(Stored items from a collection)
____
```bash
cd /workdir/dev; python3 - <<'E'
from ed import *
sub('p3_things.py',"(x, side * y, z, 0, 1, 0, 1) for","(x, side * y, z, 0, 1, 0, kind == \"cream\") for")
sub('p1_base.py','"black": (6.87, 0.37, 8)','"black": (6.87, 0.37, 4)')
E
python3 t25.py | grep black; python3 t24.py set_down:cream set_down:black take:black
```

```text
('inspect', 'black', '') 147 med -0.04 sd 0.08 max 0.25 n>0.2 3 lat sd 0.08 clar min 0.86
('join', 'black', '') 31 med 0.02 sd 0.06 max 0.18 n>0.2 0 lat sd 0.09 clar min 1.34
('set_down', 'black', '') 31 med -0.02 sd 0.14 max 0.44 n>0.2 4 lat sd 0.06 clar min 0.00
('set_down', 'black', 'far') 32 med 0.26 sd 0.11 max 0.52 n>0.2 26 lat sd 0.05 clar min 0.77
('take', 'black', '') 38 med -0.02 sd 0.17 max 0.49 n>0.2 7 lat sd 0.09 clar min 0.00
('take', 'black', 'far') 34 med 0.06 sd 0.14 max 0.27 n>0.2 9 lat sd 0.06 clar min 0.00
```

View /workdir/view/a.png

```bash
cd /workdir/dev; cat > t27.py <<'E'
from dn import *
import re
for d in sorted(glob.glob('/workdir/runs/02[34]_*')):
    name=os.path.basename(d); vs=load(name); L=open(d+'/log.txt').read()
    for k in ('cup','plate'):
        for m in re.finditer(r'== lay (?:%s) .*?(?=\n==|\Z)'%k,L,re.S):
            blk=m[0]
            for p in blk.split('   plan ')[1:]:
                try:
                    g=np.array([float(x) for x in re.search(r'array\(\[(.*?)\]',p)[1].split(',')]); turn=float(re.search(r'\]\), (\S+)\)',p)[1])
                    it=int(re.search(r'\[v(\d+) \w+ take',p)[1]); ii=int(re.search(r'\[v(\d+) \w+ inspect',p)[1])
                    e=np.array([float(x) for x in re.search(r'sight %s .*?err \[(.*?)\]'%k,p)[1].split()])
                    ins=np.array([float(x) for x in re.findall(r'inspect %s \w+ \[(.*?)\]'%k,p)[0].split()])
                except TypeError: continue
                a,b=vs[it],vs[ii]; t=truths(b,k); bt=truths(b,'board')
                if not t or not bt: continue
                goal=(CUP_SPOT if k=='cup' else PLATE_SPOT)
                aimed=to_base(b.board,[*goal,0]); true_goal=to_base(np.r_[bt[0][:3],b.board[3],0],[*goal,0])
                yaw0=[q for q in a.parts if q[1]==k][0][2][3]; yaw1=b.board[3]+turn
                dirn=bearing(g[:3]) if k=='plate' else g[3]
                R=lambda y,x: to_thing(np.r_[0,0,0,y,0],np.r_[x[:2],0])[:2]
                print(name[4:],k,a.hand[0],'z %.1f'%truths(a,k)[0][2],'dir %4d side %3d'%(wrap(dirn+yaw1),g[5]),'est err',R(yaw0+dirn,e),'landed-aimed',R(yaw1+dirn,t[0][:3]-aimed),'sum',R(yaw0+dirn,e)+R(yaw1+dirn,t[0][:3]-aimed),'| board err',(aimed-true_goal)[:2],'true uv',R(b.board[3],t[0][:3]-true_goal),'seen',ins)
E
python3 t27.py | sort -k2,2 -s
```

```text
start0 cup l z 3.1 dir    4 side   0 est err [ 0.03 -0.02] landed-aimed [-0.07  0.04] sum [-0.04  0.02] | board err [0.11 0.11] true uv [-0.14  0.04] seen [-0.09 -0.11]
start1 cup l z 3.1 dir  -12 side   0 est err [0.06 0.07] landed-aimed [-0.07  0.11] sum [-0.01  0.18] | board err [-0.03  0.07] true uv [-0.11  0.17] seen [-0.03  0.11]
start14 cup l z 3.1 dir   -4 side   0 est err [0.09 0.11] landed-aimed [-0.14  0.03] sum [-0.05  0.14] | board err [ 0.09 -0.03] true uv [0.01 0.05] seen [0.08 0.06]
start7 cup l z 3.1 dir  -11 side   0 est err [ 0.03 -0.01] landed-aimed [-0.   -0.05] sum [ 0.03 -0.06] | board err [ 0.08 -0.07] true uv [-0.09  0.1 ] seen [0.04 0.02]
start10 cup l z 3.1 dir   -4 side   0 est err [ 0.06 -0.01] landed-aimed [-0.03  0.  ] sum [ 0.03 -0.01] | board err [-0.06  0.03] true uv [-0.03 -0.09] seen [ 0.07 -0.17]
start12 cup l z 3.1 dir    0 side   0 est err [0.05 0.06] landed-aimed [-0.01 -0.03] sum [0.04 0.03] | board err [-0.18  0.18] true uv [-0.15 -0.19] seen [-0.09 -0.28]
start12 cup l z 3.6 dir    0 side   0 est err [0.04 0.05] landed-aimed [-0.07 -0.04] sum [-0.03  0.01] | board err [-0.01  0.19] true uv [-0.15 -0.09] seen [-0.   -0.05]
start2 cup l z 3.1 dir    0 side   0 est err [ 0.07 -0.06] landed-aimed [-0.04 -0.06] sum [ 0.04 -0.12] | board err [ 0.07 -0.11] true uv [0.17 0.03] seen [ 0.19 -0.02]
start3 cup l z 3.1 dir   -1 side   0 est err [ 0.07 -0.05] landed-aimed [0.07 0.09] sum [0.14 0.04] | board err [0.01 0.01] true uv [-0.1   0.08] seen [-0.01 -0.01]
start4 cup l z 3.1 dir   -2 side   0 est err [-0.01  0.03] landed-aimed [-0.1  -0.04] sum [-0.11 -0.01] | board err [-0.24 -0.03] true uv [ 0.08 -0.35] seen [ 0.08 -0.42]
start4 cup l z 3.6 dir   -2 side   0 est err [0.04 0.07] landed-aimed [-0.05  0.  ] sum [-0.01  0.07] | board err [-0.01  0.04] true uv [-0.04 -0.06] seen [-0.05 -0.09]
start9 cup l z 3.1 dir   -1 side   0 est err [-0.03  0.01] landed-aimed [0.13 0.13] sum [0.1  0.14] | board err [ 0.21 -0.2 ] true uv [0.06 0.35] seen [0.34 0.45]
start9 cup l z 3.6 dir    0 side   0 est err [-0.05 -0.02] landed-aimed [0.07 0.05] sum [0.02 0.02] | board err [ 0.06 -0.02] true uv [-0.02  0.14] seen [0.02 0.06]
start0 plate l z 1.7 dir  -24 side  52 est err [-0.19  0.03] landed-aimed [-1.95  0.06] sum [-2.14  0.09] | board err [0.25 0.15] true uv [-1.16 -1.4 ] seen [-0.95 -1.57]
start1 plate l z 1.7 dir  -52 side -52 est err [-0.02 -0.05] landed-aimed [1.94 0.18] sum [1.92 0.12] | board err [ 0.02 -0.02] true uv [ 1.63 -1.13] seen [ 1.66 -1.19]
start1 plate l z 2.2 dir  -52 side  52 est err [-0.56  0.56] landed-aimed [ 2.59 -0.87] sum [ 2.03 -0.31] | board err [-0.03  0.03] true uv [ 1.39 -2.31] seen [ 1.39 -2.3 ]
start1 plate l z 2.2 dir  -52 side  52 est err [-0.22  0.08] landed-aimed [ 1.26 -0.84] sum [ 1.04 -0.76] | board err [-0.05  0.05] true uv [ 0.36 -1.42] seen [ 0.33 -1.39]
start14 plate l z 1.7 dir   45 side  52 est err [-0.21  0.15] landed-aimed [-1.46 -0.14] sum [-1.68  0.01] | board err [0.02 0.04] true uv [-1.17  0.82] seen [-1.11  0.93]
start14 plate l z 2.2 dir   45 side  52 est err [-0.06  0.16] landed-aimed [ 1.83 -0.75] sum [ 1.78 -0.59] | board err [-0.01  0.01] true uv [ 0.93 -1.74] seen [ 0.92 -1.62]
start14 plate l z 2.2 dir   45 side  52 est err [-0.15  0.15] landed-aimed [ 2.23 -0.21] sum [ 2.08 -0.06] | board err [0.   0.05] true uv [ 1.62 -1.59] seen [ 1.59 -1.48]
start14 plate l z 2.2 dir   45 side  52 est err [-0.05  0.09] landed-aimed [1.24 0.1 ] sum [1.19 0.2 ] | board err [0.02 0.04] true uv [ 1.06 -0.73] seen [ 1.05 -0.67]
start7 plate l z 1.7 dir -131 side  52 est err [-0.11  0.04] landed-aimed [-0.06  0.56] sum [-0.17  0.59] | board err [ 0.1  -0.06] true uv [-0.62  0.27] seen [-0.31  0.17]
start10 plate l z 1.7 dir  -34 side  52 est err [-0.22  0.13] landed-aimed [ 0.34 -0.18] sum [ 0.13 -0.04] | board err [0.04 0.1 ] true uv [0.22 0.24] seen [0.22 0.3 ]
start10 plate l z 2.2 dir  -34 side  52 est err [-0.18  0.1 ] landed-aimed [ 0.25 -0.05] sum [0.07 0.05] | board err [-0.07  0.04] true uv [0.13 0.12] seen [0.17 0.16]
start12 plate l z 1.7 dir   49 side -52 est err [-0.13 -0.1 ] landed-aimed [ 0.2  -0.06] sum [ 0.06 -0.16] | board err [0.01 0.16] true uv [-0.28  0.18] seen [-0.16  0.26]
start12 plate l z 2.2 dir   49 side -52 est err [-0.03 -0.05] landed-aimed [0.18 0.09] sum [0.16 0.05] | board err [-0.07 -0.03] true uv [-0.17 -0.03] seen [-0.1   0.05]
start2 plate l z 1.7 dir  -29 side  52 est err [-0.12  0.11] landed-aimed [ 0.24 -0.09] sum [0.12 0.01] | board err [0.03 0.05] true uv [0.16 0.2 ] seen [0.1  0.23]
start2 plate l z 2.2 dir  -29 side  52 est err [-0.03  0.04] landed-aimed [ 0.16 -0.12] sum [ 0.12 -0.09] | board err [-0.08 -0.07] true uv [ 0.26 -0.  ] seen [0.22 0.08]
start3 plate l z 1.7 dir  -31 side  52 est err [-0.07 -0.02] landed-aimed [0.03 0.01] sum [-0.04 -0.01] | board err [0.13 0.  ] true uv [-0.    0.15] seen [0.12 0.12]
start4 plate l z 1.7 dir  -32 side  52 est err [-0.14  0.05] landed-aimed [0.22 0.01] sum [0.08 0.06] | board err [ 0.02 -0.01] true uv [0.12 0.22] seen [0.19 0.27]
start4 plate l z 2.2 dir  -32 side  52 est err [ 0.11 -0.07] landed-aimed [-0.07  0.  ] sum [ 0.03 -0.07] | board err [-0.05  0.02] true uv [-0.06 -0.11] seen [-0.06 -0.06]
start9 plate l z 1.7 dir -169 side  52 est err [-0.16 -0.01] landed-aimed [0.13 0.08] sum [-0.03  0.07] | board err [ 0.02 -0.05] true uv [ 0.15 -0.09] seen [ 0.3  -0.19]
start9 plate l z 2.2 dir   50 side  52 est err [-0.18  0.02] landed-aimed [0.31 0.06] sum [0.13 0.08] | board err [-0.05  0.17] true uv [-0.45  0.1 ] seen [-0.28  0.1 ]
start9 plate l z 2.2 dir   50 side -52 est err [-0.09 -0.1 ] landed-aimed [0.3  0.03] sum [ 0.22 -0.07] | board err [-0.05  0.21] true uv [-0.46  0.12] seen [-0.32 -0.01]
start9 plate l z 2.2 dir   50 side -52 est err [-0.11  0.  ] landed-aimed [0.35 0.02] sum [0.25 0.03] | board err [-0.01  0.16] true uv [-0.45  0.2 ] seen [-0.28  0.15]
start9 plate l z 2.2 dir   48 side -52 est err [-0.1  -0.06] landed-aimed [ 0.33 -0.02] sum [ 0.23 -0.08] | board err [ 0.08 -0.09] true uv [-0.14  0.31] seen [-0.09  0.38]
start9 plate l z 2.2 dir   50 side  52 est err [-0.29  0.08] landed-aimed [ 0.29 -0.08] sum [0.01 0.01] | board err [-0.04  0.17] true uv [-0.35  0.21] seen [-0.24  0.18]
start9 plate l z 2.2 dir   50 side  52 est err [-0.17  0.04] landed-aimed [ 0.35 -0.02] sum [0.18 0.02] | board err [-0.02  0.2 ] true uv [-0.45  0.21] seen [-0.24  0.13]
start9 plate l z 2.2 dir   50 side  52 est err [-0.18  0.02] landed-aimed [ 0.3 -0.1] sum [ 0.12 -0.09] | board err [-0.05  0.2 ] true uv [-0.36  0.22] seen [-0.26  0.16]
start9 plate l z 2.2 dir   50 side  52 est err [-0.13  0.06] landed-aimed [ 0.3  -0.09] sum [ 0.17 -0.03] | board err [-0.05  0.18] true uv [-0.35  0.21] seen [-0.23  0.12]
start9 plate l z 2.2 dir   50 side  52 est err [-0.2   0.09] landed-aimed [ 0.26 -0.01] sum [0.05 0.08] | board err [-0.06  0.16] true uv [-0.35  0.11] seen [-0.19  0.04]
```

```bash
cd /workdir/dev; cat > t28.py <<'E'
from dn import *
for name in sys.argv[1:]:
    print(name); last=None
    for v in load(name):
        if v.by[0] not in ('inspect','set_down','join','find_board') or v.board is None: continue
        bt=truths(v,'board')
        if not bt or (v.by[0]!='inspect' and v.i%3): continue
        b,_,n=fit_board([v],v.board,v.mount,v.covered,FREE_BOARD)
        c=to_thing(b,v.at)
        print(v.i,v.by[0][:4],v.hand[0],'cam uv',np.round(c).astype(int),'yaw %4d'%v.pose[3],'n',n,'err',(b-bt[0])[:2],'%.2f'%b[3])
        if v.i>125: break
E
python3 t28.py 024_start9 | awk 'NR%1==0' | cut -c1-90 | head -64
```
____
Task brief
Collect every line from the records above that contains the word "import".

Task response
from ed import *
from dn import *
import re
from dn import *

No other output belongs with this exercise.